Lorsqu’un film doit sa place dans l’histoire du cinéma au talent ravageur d’une actrice et à son audace décapitée par la censure, c’est certes un jalon de l’histoire de l’art, mais ça ne fait pas tout. Certes, Loulou serait le premier film à aborder le sujet lesbien. Certes, le parcours chaotique de la protagoniste défie toutes les lois de la morale, et oui, Louise Brooks est la statue inébranlable et éternelle de la féminité insondable et envoûtante.

Le film est d’une indéniable qualité par sa propension à mettre en scène la fébrilité d’une collectivité avide de plaisir : sexe, champagne, jeux d’argent, spectacle, tout tourbillonne autour de Loulou, être frivole, chef d’orchestre de ce chaos des sourires oublieux. On appréciera aussi l’évolution de la mise en scène qui réduit progressivement le nombre de personnages et resserre les plans pour capter au plus près le ravage des passions et l’aliénation par le plaisir. La dernière séquence est ainsi un paroxysme savamment orchestré par cette montée de l’escalier et cet expressionnisme graduel décomposant la violence contenue des mains, l’acéré d’un couteau où la folie d’un regard. Eros et Thanatos habitent tout le film, notamment dans ce rapprochement violent des corps où Schön braque Loulou en exigeant d’elle qu’elle se tue, associés au motif du gui, alibi au baiser qui se transforme en décoration funèbre… S’y ajoute le thème de la marginalité, dans des lieux d’habitation de plus en plus précaires et interlopes, dessinant avec talent les contours d’une population généralement occultée. La scène centrale du procès nous permet d’envisager le regard porté par la société bienpensante sur ce monde : Loulou, serait Pandore, (titre original du film) et Pabst a clairement choisi de nous ouvrir sa boîte pour l’explorer dans ses moindres recoins, non sans y ajouter un discours social sur la nécessité qui pousse les femmes au vice.

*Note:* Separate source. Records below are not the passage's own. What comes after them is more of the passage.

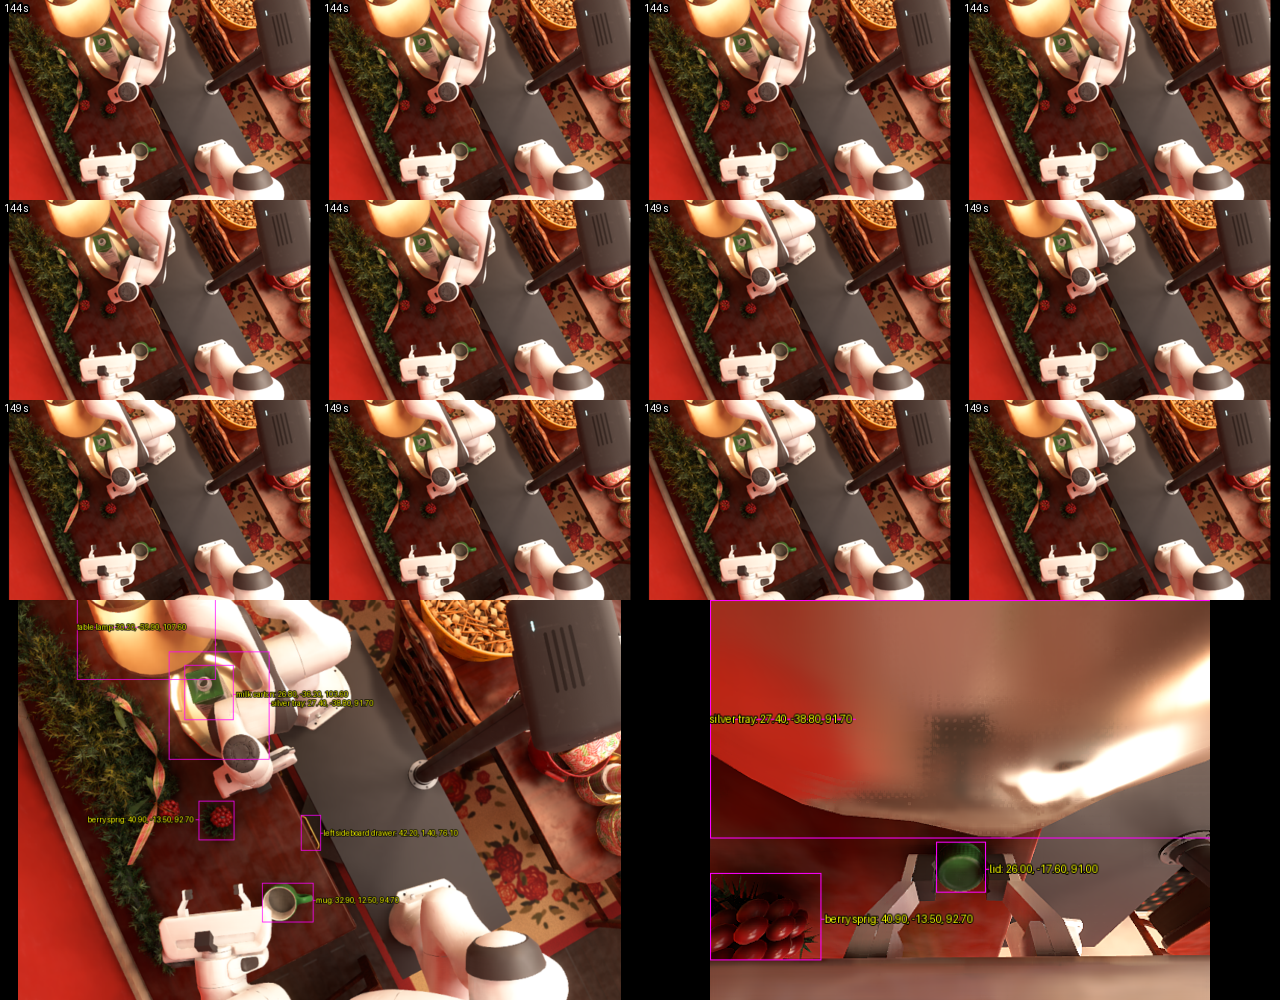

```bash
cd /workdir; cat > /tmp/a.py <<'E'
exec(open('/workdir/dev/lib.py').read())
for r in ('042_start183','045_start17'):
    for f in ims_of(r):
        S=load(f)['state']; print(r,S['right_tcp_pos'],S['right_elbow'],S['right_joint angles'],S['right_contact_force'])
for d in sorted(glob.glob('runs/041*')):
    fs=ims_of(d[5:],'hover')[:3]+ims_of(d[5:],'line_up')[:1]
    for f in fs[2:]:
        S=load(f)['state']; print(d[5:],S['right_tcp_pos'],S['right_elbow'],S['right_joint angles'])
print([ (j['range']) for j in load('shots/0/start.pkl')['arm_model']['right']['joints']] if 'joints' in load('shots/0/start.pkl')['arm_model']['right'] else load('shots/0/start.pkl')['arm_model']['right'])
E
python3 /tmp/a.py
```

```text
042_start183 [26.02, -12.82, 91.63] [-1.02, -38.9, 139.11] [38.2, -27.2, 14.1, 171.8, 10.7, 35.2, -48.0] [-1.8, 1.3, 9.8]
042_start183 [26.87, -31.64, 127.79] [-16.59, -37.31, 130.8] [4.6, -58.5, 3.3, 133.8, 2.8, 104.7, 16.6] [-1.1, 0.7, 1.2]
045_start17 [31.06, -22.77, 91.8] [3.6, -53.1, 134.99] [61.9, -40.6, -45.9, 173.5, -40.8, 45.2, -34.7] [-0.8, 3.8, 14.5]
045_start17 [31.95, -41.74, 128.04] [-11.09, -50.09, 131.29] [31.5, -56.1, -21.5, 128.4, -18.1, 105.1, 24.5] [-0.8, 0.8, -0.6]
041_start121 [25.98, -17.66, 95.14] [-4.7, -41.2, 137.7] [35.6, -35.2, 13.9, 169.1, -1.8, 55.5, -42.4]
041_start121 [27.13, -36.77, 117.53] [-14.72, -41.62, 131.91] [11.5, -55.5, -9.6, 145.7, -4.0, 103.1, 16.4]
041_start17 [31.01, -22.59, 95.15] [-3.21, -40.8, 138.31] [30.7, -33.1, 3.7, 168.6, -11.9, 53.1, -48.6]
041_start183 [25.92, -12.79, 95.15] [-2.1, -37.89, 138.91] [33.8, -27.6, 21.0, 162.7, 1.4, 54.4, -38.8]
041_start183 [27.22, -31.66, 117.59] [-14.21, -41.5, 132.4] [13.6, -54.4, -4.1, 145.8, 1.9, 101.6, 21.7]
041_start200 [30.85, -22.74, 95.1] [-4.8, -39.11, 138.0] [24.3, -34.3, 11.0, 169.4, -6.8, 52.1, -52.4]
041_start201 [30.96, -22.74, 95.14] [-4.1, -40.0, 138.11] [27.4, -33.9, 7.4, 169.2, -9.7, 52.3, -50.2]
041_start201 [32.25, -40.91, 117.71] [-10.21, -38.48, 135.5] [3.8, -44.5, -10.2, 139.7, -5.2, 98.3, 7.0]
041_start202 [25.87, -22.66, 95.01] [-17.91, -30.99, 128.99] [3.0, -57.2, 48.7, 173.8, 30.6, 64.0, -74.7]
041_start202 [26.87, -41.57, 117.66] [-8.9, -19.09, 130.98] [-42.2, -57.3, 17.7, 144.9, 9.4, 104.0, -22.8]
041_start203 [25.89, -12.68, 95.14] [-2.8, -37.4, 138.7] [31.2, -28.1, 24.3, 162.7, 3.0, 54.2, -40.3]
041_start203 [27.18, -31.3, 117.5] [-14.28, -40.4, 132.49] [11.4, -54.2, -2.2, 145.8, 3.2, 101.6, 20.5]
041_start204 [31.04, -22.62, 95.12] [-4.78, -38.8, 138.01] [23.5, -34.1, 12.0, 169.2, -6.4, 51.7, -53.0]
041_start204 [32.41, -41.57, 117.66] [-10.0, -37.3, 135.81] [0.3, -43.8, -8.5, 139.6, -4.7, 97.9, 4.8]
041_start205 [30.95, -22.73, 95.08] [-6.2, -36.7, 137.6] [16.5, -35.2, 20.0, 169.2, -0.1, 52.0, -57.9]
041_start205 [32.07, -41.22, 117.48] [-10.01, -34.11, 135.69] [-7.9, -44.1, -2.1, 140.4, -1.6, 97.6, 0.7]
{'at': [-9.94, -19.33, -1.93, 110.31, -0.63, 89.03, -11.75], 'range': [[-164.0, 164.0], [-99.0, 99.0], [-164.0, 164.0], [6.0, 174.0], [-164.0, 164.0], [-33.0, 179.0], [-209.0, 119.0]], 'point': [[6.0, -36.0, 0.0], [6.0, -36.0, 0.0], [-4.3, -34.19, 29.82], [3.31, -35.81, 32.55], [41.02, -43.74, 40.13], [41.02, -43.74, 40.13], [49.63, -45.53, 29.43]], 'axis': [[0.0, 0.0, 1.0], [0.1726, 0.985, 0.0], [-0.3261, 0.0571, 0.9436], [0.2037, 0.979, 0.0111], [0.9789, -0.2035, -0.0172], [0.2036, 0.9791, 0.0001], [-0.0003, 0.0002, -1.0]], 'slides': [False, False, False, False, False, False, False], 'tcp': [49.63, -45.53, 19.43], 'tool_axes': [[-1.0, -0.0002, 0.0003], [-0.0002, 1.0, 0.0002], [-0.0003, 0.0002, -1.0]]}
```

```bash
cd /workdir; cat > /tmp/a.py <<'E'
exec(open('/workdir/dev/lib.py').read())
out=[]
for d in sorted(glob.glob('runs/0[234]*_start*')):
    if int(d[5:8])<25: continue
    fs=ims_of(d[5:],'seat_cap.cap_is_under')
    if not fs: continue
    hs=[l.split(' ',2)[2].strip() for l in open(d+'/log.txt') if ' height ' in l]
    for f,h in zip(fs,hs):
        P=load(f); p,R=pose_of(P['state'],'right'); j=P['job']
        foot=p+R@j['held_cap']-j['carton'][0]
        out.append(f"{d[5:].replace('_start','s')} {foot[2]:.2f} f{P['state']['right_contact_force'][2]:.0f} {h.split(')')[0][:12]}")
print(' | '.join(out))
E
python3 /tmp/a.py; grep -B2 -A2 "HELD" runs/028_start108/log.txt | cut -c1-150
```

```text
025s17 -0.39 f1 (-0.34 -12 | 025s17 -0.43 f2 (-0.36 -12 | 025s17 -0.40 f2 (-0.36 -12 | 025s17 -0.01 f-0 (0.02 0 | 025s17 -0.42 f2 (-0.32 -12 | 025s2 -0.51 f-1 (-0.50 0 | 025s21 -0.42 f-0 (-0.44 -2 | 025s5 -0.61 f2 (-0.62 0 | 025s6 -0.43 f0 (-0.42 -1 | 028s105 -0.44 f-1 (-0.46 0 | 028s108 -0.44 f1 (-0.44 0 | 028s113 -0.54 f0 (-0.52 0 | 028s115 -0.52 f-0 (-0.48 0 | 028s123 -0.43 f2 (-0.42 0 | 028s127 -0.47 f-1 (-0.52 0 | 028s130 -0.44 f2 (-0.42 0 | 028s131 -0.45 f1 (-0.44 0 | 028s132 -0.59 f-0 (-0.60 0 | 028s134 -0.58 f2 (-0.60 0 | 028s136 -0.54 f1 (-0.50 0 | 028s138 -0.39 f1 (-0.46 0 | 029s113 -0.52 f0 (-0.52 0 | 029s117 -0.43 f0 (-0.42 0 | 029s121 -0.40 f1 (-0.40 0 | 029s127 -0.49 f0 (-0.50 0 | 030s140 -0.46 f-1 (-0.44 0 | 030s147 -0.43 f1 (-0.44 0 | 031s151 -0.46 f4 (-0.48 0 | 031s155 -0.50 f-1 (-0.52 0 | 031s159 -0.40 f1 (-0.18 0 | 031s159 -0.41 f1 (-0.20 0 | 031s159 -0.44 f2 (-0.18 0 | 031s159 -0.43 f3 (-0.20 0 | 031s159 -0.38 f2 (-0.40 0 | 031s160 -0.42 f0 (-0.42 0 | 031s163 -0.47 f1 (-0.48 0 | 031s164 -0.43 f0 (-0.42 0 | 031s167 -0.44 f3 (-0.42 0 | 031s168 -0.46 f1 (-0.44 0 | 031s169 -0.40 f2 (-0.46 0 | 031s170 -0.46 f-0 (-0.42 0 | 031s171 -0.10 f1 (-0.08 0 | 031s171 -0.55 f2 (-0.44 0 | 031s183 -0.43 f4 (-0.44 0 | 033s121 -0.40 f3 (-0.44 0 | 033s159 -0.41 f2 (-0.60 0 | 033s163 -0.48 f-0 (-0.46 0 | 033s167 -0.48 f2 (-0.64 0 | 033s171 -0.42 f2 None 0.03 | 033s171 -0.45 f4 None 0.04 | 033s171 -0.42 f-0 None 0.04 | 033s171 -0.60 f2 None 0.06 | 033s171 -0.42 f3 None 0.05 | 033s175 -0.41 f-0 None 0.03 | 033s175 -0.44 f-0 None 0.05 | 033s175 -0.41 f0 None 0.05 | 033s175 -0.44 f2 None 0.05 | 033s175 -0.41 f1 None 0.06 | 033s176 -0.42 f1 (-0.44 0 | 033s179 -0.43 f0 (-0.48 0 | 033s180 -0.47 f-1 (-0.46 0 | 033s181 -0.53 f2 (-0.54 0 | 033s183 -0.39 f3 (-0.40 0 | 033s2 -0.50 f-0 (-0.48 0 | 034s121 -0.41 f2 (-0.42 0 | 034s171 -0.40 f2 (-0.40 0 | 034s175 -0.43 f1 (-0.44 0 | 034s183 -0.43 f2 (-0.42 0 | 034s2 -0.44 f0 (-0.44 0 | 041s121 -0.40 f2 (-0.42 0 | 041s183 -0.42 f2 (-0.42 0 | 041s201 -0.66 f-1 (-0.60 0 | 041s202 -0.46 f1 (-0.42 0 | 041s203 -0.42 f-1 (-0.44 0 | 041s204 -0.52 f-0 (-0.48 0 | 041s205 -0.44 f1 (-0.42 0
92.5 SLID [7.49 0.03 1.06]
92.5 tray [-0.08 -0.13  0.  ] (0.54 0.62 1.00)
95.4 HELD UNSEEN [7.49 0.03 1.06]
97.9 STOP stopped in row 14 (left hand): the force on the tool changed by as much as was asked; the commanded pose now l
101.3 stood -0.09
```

Il n’en demeure pas moins que le film a certaines limites, surtout au regard de celui qui lui succèdera, Journal d’une fille perdue. Son principal écueil est celui du rythme. Trop long (2h20, un format assez exceptionnel pour l’époque), il s’attarde avec lourdeur sur certaines séquences, répétant des motifs déjà traités comme celui de l’amoureux éconduit. Reste à savoir si cette version, remontée en 1980 pour rétablir les passages censurés, aurait été aussi longue si Pabst s’en était chargée. Trop frivole pour être pleinement attachante, Louise Brooks, qui reste sublime, n’a pas encore l’intensité pathétique et sensuelle qu’on lui trouvera par la suite.

Comme souvent, un film d’un grand auteur peut souffrir de la comparaison avec les émois suscités par une œuvre de lui qu’on aura vue en premier. C’est le cas ici : Loulou est un bijou noir, mais dont l’éclat ne recèle pas autant de feux que le diamant de la Fille perdue.